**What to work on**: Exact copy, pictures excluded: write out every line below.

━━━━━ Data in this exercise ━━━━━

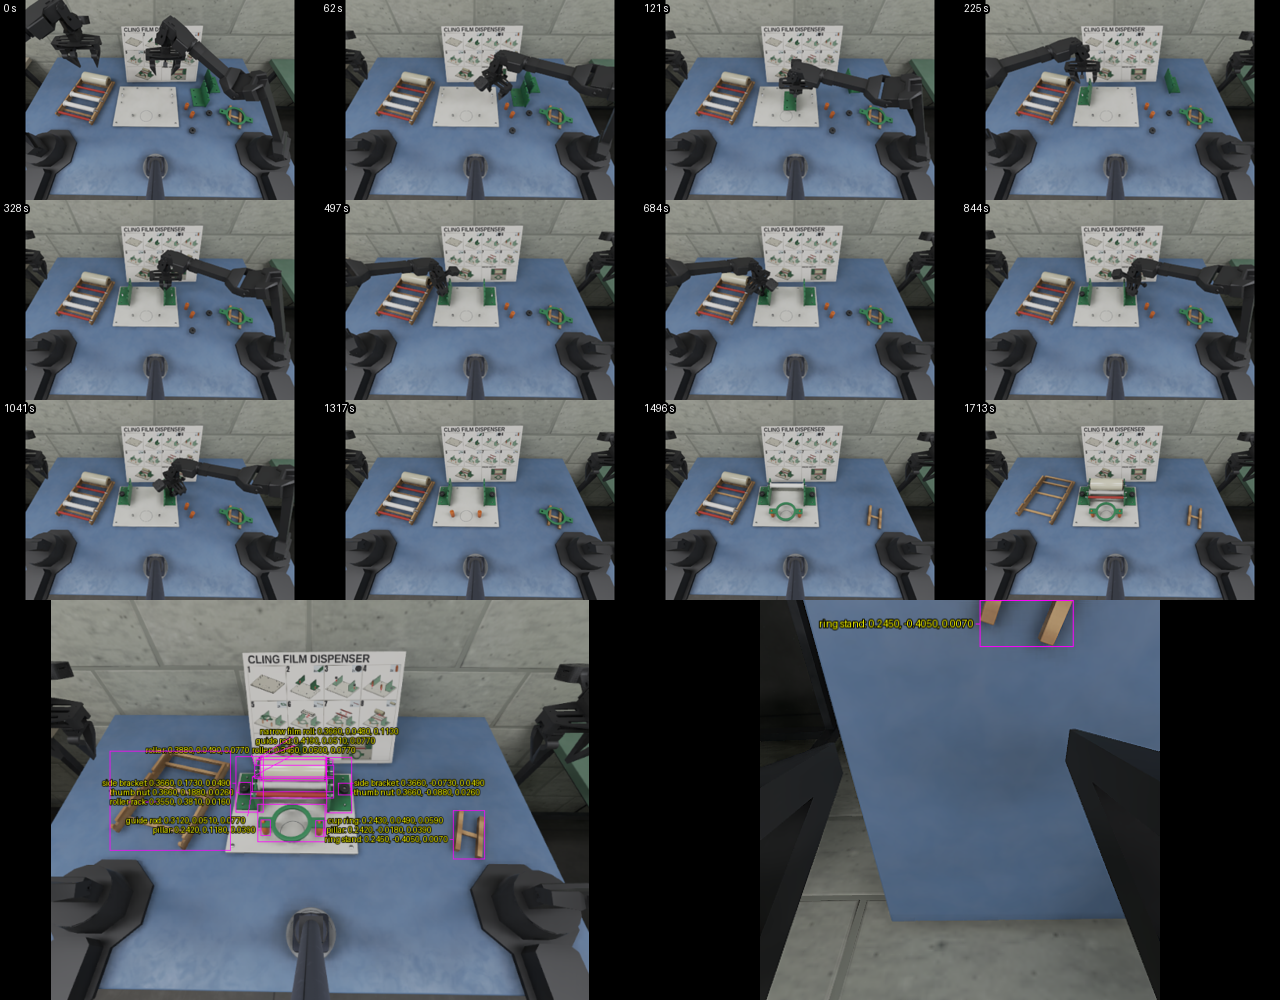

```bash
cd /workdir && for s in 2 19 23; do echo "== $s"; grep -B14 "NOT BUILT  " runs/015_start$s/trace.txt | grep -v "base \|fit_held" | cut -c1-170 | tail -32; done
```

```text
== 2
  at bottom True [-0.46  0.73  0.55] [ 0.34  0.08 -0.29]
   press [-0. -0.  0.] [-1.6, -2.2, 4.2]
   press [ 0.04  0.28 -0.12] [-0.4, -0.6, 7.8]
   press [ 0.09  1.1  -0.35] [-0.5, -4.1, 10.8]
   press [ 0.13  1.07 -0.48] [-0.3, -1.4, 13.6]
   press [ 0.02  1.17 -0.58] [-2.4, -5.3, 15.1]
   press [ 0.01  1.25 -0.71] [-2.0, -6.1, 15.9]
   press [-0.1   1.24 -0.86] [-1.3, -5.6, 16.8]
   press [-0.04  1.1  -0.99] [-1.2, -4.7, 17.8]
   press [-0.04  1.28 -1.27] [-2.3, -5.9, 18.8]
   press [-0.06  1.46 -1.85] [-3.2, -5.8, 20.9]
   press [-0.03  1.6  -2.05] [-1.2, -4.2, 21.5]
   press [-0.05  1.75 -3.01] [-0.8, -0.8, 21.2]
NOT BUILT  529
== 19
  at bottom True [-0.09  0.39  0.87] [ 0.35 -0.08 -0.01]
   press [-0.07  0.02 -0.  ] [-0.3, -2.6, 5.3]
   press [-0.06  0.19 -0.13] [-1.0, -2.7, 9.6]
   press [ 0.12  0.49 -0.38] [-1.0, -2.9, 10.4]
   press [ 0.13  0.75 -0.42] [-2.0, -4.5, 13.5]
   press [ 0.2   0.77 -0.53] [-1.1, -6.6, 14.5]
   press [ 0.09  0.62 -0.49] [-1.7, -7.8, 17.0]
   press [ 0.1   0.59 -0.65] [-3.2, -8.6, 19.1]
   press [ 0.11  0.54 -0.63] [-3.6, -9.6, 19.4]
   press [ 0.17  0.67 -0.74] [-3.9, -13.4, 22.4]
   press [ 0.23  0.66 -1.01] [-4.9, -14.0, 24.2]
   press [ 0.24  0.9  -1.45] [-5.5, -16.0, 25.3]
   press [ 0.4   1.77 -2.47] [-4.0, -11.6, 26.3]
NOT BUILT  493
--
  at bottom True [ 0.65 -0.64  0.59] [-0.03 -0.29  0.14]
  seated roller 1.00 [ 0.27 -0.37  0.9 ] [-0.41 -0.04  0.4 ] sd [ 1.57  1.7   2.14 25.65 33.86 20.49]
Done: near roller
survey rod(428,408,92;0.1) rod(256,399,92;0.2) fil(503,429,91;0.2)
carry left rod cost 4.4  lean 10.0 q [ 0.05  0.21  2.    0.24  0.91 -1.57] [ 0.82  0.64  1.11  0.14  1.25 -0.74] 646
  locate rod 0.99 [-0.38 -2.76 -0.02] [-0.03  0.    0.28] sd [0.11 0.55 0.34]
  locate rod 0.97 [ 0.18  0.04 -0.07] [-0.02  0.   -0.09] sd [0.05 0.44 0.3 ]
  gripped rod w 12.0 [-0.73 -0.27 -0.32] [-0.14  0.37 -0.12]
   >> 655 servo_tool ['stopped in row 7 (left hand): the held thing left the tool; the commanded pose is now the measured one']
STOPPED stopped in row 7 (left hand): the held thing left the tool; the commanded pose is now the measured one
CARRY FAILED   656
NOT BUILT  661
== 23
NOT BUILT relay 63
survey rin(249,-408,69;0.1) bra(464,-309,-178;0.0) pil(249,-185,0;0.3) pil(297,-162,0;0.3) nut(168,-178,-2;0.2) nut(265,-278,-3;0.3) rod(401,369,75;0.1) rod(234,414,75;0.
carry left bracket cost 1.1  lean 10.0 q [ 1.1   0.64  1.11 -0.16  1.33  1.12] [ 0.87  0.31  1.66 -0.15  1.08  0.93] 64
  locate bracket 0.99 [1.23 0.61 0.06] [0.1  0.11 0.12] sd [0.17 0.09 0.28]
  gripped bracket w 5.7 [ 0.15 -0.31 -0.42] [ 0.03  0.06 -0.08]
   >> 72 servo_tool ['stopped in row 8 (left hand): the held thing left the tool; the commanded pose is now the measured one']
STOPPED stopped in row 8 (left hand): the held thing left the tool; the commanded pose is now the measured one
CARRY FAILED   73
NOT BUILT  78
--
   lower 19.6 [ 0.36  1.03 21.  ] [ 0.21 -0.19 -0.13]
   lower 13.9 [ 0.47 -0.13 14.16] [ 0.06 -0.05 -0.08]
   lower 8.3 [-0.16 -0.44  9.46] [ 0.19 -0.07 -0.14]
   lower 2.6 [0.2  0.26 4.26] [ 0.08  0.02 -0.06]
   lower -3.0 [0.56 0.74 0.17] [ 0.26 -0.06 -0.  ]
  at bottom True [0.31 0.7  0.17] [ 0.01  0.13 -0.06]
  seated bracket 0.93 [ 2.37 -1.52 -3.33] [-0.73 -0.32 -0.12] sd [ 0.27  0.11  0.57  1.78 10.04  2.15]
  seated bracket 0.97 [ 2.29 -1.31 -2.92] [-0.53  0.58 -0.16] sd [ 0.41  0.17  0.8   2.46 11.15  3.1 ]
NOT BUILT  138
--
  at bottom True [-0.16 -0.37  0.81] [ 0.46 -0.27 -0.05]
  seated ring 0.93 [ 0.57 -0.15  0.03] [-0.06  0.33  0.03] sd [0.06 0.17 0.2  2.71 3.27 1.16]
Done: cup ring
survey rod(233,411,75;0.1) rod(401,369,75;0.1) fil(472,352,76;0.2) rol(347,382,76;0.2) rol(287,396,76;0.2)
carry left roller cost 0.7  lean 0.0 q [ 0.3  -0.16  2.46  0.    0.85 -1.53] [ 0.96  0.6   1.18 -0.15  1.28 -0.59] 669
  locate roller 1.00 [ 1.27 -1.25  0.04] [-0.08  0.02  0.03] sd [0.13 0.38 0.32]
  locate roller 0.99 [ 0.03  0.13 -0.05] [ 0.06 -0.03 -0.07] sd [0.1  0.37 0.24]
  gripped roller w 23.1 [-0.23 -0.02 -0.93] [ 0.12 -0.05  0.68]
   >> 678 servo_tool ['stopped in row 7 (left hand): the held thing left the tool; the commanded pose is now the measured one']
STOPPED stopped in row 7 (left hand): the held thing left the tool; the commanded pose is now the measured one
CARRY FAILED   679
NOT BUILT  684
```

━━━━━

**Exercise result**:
```bash
cd /workdir && for s in 2 19 23; do echo "== $s"; grep -B14 "NOT BUILT  " runs/015_start$s/trace.txt | grep -v "base \|fit_held" | cut -c1-170 | tail -32; done
```

```text
== 2
  at bottom True [-0.46  0.73  0.55] [ 0.34  0.08 -0.29]
   press [-0. -0.  0.] [-1.6, -2.2, 4.2]
   press [ 0.04  0.28 -0.12] [-0.4, -0.6, 7.8]
   press [ 0.09  1.1  -0.35] [-0.5, -4.1, 10.8]
   press [ 0.13  1.07 -0.48] [-0.3, -1.4, 13.6]
   press [ 0.02  1.17 -0.58] [-2.4, -5.3, 15.1]
   press [ 0.01  1.25 -0.71] [-2.0, -6.1, 15.9]
   press [-0.1   1.24 -0.86] [-1.3, -5.6, 16.8]
   press [-0.04  1.1  -0.99] [-1.2, -4.7, 17.8]
   press [-0.04  1.28 -1.27] [-2.3, -5.9, 18.8]
   press [-0.06  1.46 -1.85] [-3.2, -5.8, 20.9]
   press [-0.03  1.6  -2.05] [-1.2, -4.2, 21.5]
   press [-0.05  1.75 -3.01] [-0.8, -0.8, 21.2]
NOT BUILT  529
== 19
  at bottom True [-0.09  0.39  0.87] [ 0.35 -0.08 -0.01]
   press [-0.07  0.02 -0.  ] [-0.3, -2.6, 5.3]
   press [-0.06  0.19 -0.13] [-1.0, -2.7, 9.6]
   press [ 0.12  0.49 -0.38] [-1.0, -2.9, 10.4]
   press [ 0.13  0.75 -0.42] [-2.0, -4.5, 13.5]
   press [ 0.2   0.77 -0.53] [-1.1, -6.6, 14.5]
   press [ 0.09  0.62 -0.49] [-1.7, -7.8, 17.0]
   press [ 0.1   0.59 -0.65] [-3.2, -8.6, 19.1]
   press [ 0.11  0.54 -0.63] [-3.6, -9.6, 19.4]
   press [ 0.17  0.67 -0.74] [-3.9, -13.4, 22.4]
   press [ 0.23  0.66 -1.01] [-4.9, -14.0, 24.2]
   press [ 0.24  0.9  -1.45] [-5.5, -16.0, 25.3]
   press [ 0.4   1.77 -2.47] [-4.0, -11.6, 26.3]
NOT BUILT  493
--
  at bottom True [ 0.65 -0.64  0.59] [-0.03 -0.29  0.14]
  seated roller 1.00 [ 0.27 -0.37  0.9 ] [-0.41 -0.04  0.4 ] sd [ 1.57  1.7   2.14 25.65 33.86 20.49]
Done: near roller
survey rod(428,408,92;0.1) rod(256,399,92;0.2) fil(503,429,91;0.2)
carry left rod cost 4.4  lean 10.0 q [ 0.05  0.21  2.    0.24  0.91 -1.57] [ 0.82  0.64  1.11  0.14  1.25 -0.74] 646
  locate rod 0.99 [-0.38 -2.76 -0.02] [-0.03  0.    0.28] sd [0.11 0.55 0.34]
  locate rod 0.97 [ 0.18  0.04 -0.07] [-0.02  0.   -0.09] sd [0.05 0.44 0.3 ]
  gripped rod w 12.0 [-0.73 -0.27 -0.32] [-0.14  0.37 -0.12]
   >> 655 servo_tool ['stopped in row 7 (left hand): the held thing left the tool; the commanded pose is now the measured one']
STOPPED stopped in row 7 (left hand): the held thing left the tool; the commanded pose is now the measured one
CARRY FAILED   656
NOT BUILT  661
== 23
NOT BUILT relay 63
survey rin(249,-408,69;0.1) bra(464,-309,-178;0.0) pil(249,-185,0;0.3) pil(297,-162,0;0.3) nut(168,-178,-2;0.2) nut(265,-278,-3;0.3) rod(401,369,75;0.1) rod(234,414,75;0.
carry left bracket cost 1.1  lean 10.0 q [ 1.1   0.64  1.11 -0.16  1.33  1.12] [ 0.87  0.31  1.66 -0.15  1.08  0.93] 64
  locate bracket 0.99 [1.23 0.61 0.06] [0.1  0.11 0.12] sd [0.17 0.09 0.28]
  gripped bracket w 5.7 [ 0.15 -0.31 -0.42] [ 0.03  0.06 -0.08]
   >> 72 servo_tool ['stopped in row 8 (left hand): the held thing left the tool; the commanded pose is now the measured one']
STOPPED stopped in row 8 (left hand): the held thing left the tool; the commanded pose is now the measured one
CARRY FAILED   73
NOT BUILT  78
--
   lower 19.6 [ 0.36  1.03 21.  ] [ 0.21 -0.19 -0.13]
   lower 13.9 [ 0.47 -0.13 14.16] [ 0.06 -0.05 -0.08]
   lower 8.3 [-0.16 -0.44  9.46] [ 0.19 -0.07 -0.14]
   lower 2.6 [0.2  0.26 4.26] [ 0.08  0.02 -0.06]
   lower -3.0 [0.56 0.74 0.17] [ 0.26 -0.06 -0.  ]
  at bottom True [0.31 0.7  0.17] [ 0.01  0.13 -0.06]
  seated bracket 0.93 [ 2.37 -1.52 -3.33] [-0.73 -0.32 -0.12] sd [ 0.27  0.11  0.57  1.78 10.04  2.15]
  seated bracket 0.97 [ 2.29 -1.31 -2.92] [-0.53  0.58 -0.16] sd [ 0.41  0.17  0.8   2.46 11.15  3.1 ]
NOT BUILT  138
--
  at bottom True [-0.16 -0.37  0.81] [ 0.46 -0.27 -0.05]
  seated ring 0.93 [ 0.57 -0.15  0.03] [-0.06  0.33  0.03] sd [0.06 0.17 0.2  2.71 3.27 1.16]
Done: cup ring
survey rod(233,411,75;0.1) rod(401,369,75;0.1) fil(472,352,76;0.2) rol(347,382,76;0.2) rol(287,396,76;0.2)
carry left roller cost 0.7  lean 0.0 q [ 0.3  -0.16  2.46  0.    0.85 -1.53] [ 0.96  0.6   1.18 -0.15  1.28 -0.59] 669
  locate roller 1.00 [ 1.27 -1.25  0.04] [-0.08  0.02  0.03] sd [0.13 0.38 0.32]
  locate roller 0.99 [ 0.03  0.13 -0.05] [ 0.06 -0.03 -0.07] sd [0.1  0.37 0.24]
  gripped roller w 23.1 [-0.23 -0.02 -0.93] [ 0.12 -0.05  0.68]
   >> 678 servo_tool ['stopped in row 7 (left hand): the held thing left the tool; the commanded pose is now the measured one']
STOPPED stopped in row 7 (left hand): the held thing left the tool; the commanded pose is now the measured one
CARRY FAILED   679
NOT BUILT  684
```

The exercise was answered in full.